La chanson viole ainsi le principe de « présomption d’innocence », explique le président du Conseil national de la communication (CNC) du Burundi, Ramadhan Karenga, contacté par La Presse. L’organisme est indépendant du pouvoir, affirme cet ancien ministre de la Communication de l’actuel président burundais Pierre Nkurunziza. Il indique que toute chanson qui porte atteinte à « la vie privée » et au « respect des textes de la législation » est interdite, au Burundi.

Ramadhan Karenga

La radio Isanganiro, l’une des rares stations indépendantes ayant recouvré le droit d’émettre après le coup d’État raté de mai 2015, a été sanctionnée pour avoir diffusé la chanson durant l’émission Karidiridimba, une tribune téléphonique qui donne la parole aux Burundais vivant à l’étranger. L’émission en question a été suspendue des ondes pour un mois. Les remontrances du Conseil national de la communication à la radio Isanganiro ne concernent « pas seulement la chanson », explique Ramadhan Karenga, qui lui reproche d’avoir évoqué le rapport d’une association de défense des droits des prisonniers qui accusait lui aussi les autorités d’exactions.

« Compte tenu du contexte, nous trouvons normal de nous abstenir [de diffuser cette chanson] », a indiqué à La Presse le directeur d’Isanganiro, Samson Maniradukunda. « Le contexte dans lequel nous travaillons est difficile », reconnaît-il en marchant sur des oeufs.

Samson Maniradukunda

La diffusion de la chanson est « un prétexte » utilisé par le pouvoir pour faire taire une émission qu’il « n’aime pas », car les gens qui y participent « sont libres » de s’exprimer puisqu’ils vivent à l’étranger, affirme un ancien journaliste d’Isanganiro, qui a demandé à La Presse de taire son identité pour des raisons de sécurité. « C’est une mise en garde pour dire qu’il ne faut plus donner la parole aux gens qui critiquent le gouvernement ».

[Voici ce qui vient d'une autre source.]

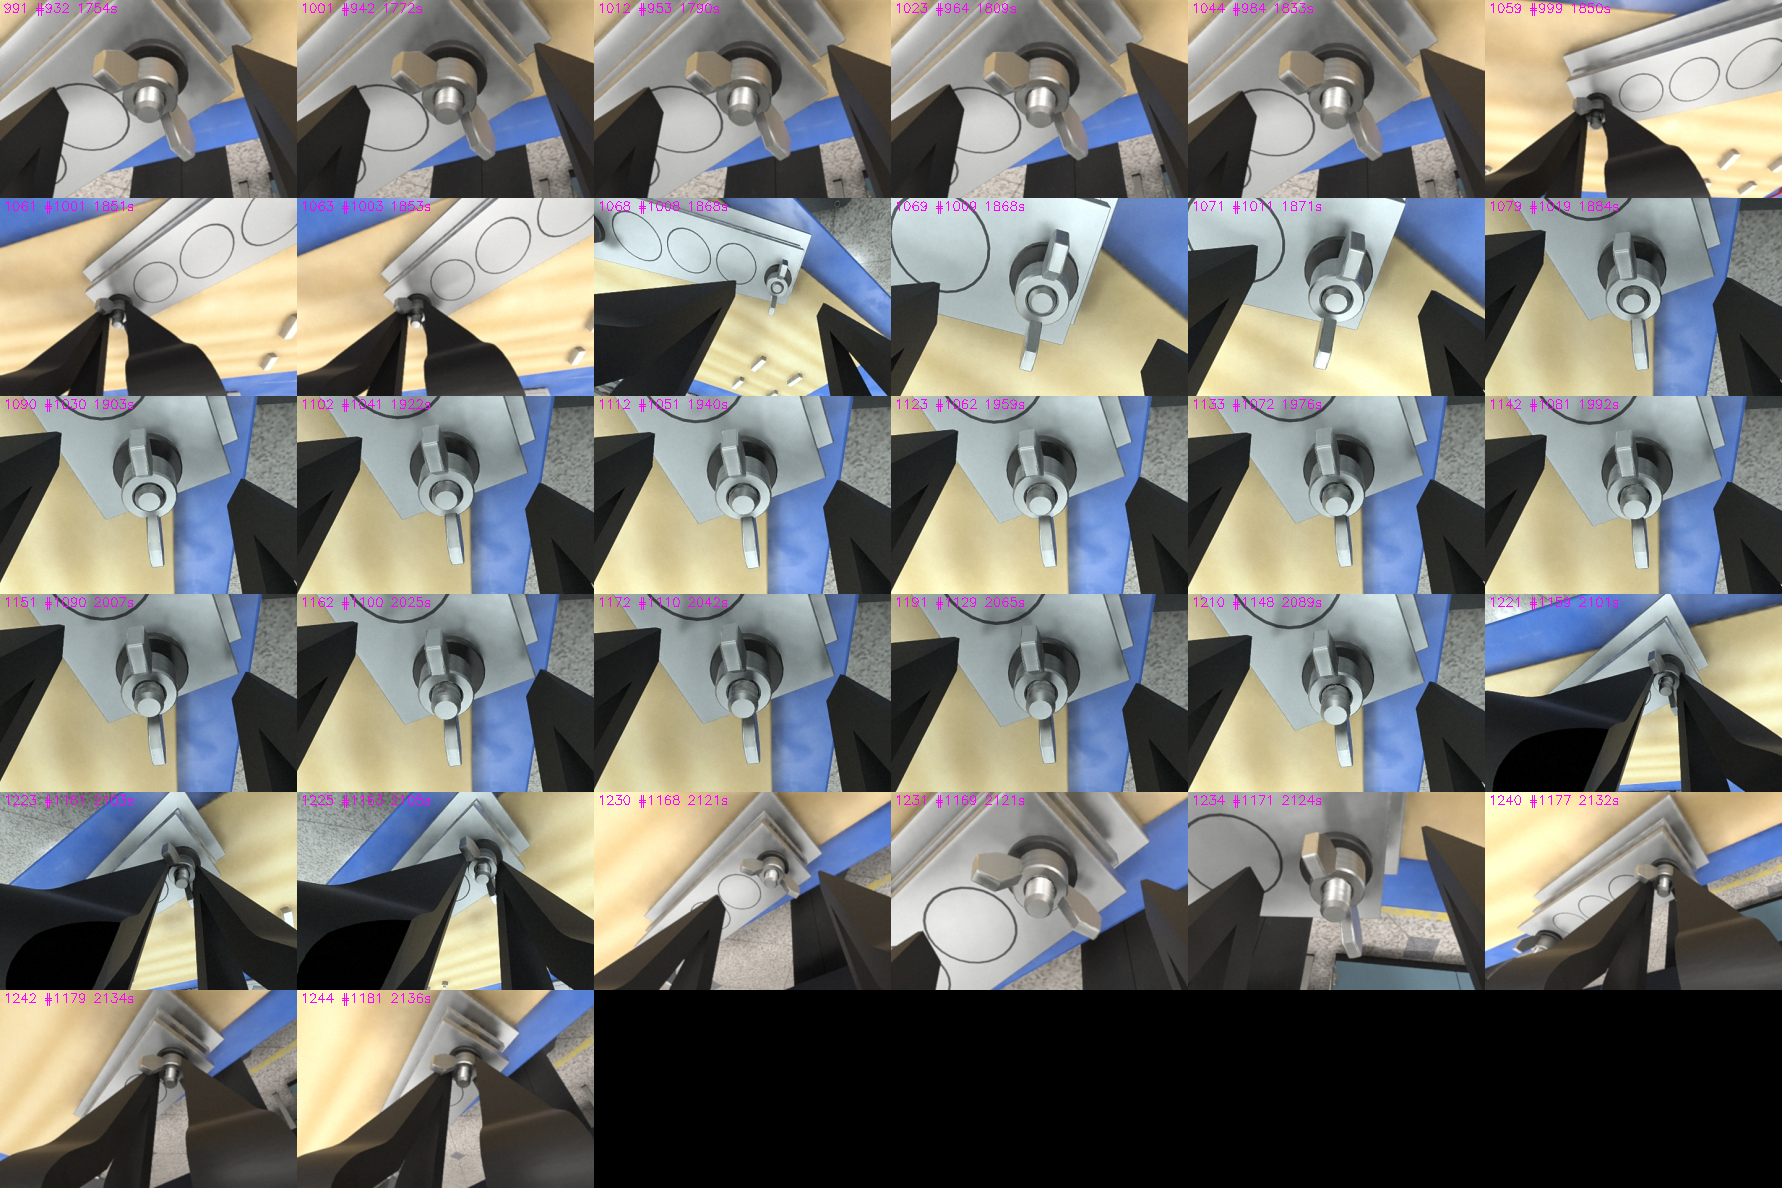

L’ancienne présidente d’Isanganiro, Jeanine Nahigombeye, qui vit aujourd’hui en exil, abonde dans le même sens, estimant que « c’est dans la logique du gouvernement actuel de faire taire tout le monde, de ne pas accepter de critique, même des chansons ». « Le gouvernement ne veut que des propagandistes », s’exclame-t-elle.

Jeannine Nahigombeye

Le Burundi n’est pas le premier pays à censurer des chansons, souligne Frank Chalk, de l’Institut montréalais d’études sur le génocide et les droits de la personne de l’Université Concordia, rappelant que la musique de Bob Marley avait été interdite en Afrique du Sud sous le régime d’apartheid. « C’est souvent un signe précurseur du désespoir du régime », qui se sent « anxieux et vulnérable », dit-il.

Frank Chalk

Ce genre de pratique est typique d’un gouvernement qui tente d’assoir son pouvoir, de passer de l’autoritarisme au totalitarisme, analyse la professeure Marie-Ève Desrosiers de l’Université d’Ottawa, spécialiste des Grands Lacs africains. Cette « dérive autoritaire » a commencé bien avant le début de la crise, en avril 2015, dit-elle, mais le régime burundais semble maintenant dans « une stratégie de survie ».

Marie-Ève Desrosiers

Les autorités burundaises ont lancé un recensement des gens ayant un lien d’emploi avec l’État où figure l’appartenance ethnique, rapportent Radio France internationale (RFI) et Deutsche Welle (DW). Quelque 100000 personnes seraient concernées par l’opération, qui suscite de vives inquiétudes au pays ainsi qu’à l’étranger, où l’on s’alarme du risque de génocide. Le gouvernement explique vouloir ainsi s’assurer de respecter l’équilibre entre Tutsis et Hutus prévu par la Constitution du Burundi ; or, les quotas ethniques ne concernent que la police, l’armée et le Parlement, mais pas la fonction publique, a indiqué à DW le spécialiste du Burundi Filip Reyntjens, professeur à l’Université d’Anvers, en Belgique.